C. Pour une programmation réaliste et ambitieuse

PNC-France relève que toutes les études sérieuses montrent que la décarbonation de notre société passera en grande partie par la substitution aux combustibles fossiles d’une électricité décarbonée et maîtrisée, et des EnR thermiques. Alors que les combustibles fossiles fournissent encore les deux tiers de notre énergie, le Président ne propose qu’une croissance de 60 % de la consommation d’électricité, soit 750 TWh, bien inférieure à celle de 80 à 90 % environ, recommandée par nos Académies (et retenue par nos voisins), soit 900 TWh, qui nécessitera donc une capacité de production de 1000TWh au moins. Et il ne fait qu’effleurer la question des ENR thermiques, alors que la Cour des Comptes en avait souligné l’importance.

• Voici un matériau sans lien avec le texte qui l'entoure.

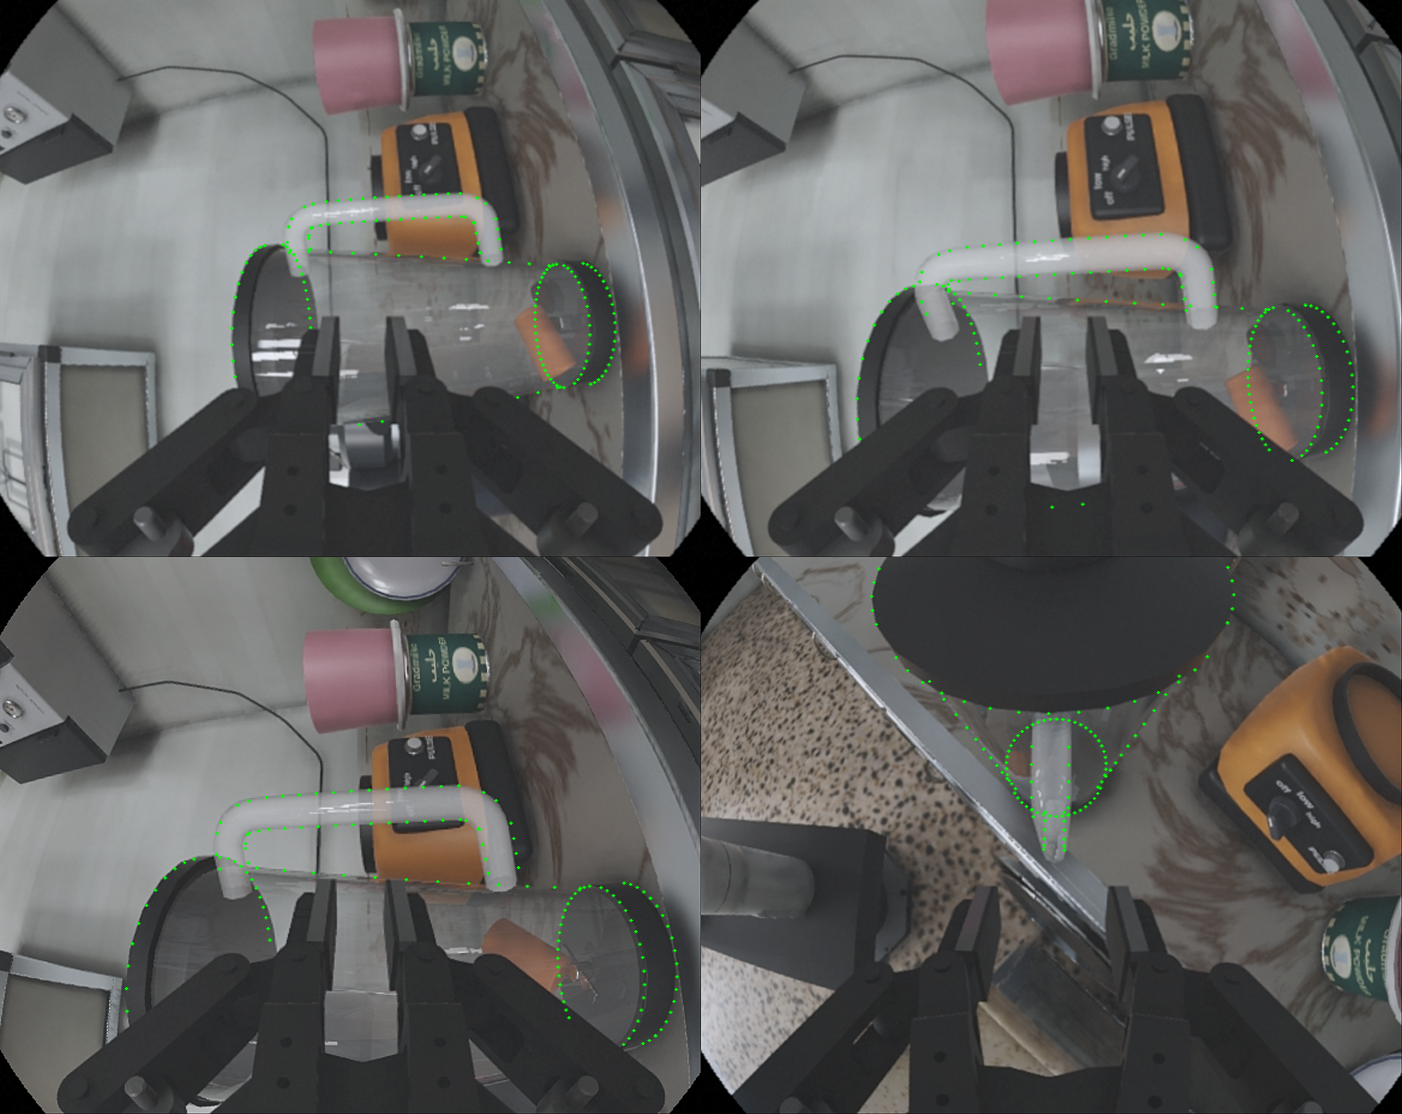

Quelle que soit l’importance du programme EnR proposé, et la rapidité d’une mise en œuvre (reposant sur des importations massives d’éoliennes et de panneaux solaires), l’approvisionnement en électricité restera critique, comme constaté cet hiver, compte tenu du caractère aléatoire de leurs productions. L’arrêt accéléré de capacités de production pilotables (centrales nucléaires, à charbon et au lignite) en France et en Europe d’ici 2030 est très préoccupante et il est devenu inévitable, compte-tenu de l’immobilisme constaté depuis 10 ans, de recourir à la construction en urgence de centrales à gaz de transition, un combustible dont l’actualité rend l’approvisionnement encore plus problématique.

Enfin, comment le Président peut-il déclarer que « ces énergies renouvelables sont devenues rentables et compétitives » ! Ignorance ou mensonge ? Peut-il ignorer le coût des effets induits par le caractère aléatoire de ces productions (stockage de l’électricité ou production de substitution à partir de gaz essentiellement fossile et totalement importé) et le surcoût de l’extension associée des réseaux (déjà 103 milliards d’ici 2035 au moins) ? L’étude RTE d’octobre 2021 a clairement établi que les systèmes électriques les mieux dotés en énergie nucléaire sont les plus économiques.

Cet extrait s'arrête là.